What is most real is that I am Gemma Doyle. I am still here. And for the first time in a long time, I am very grateful for that.
It’s a lot to think about, but I’m at the river’s edge now. Pippa’s pale face pushes up against the ice, her loose, dark curls spreading out underneath the surface. I use a rock to break through. Water rushes up through the cracks.
To pull her out, I have to plunge my hand into that murky, forbidden river. It’s warm as a bath. Inviting and calm. I’m tempted to submerge myself in that water, but not yet. I’ve got hold of Pippa’s hand and I’m pulling with all my might, yanking her free of the weight of water, till she’s on the bank. She sputters and coughs, vomits river water onto the grass.

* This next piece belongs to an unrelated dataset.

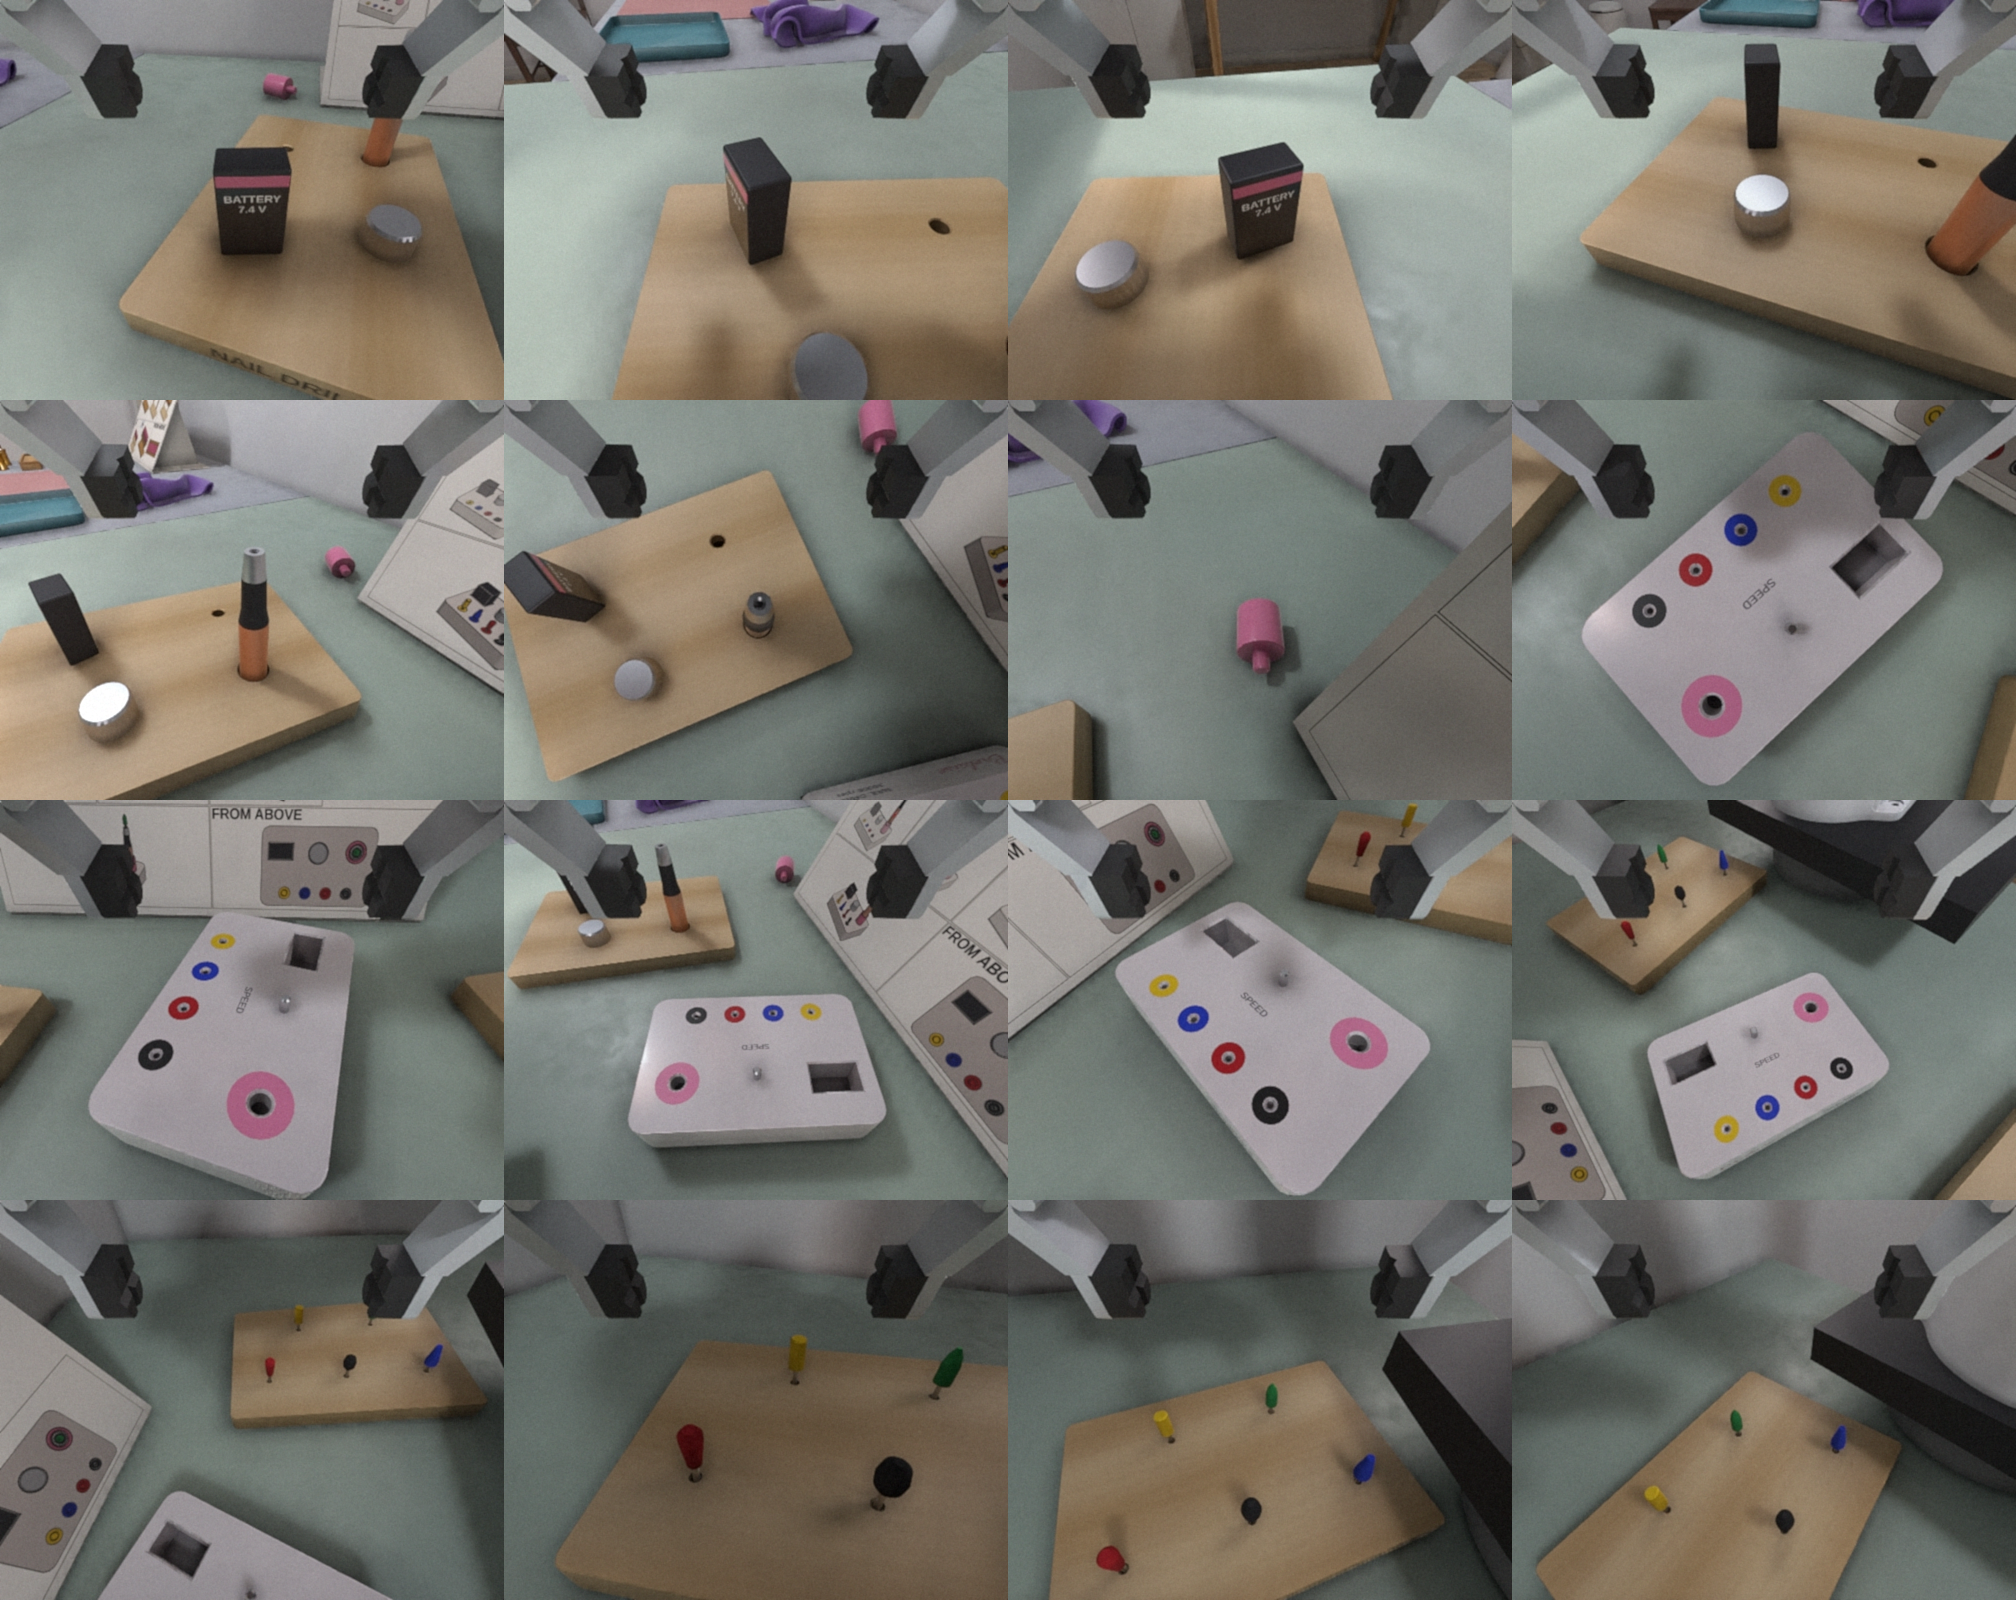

“Pippa? Pippa!” She’s so pale and cold. There are great dark circles beneath her eyes. “Pip, I’ve come to take you back.”
Those violet eyes open.
“Back.” She turns the word over softly, glances longingly at the river, whose secrets I both want to know and want to keep far from me, for now. “What will happen to me?”
I have no more magic left for lies. “I don’t know.”
“Mrs. Bartleby Bumble, then?”
I say nothing. She strokes the side of my face with her cold, wet hand and I already know what she’s thinking, not because it’s magic but because she is my friend and I love her. “Please, Pip,” I say, and stop because I’m starting to cry a little. “You have to come back. You just have to.”
“Have to . . . my whole life has been that.”
“It could change . . .”
She shakes her head. “I’m not a fighter. Not like you.” In the winter-brittle grass, she finds a small handful of shriveled berries, no bigger than seeds. They rest in her palm like coins.
My throat aches. “But if you eat them . . .”
“What was it Miss Moore said? There are no safe choices. Only different ones.” She takes a last look at the river, and her hand flies to her mouth. There’s a moment when it’s so quiet that I can hear the ragged edges of my breathing. And then color flows beneath her skin, the hair curling into ringlets, the cheeks a vibrant rose. She’s radiant. All around me, the land is coming alive again in a ripple of blooms and golden leaves. On the horizon, a new pink sky is born. And the knight stands waiting, her glove in his hand.
The warm breeze has pushed the boat to our shore.
This is a time for goodbyes. But I’ve had too many goodbyes of late, a lifetime of them to come, so I say nothing. She smiles. I return the smile. That’s all that’s needed. She steps into the boat and lets it carry her across the river. When she reaches the other side, the knight helps her out, into the sweet green grass. Beneath the silver arch of the garden’s gate, Mother Elena’s little girl, Carolina, watches too. But soon she realizes this is not the one she’s waiting for and she drifts out of sight, cradling her doll in her arms.
When I return, I find Felicity perched outside Pippa’s room, her back pressed up against the wall. She throws her arms around me, sobbing. Down the hall, Brigid sniffles as she places a sheet over a mirror. Ann comes from Pippa’s room, red-eyed, nose running.
“Pippa . . .” She breaks down. But she doesn’t have to finish it.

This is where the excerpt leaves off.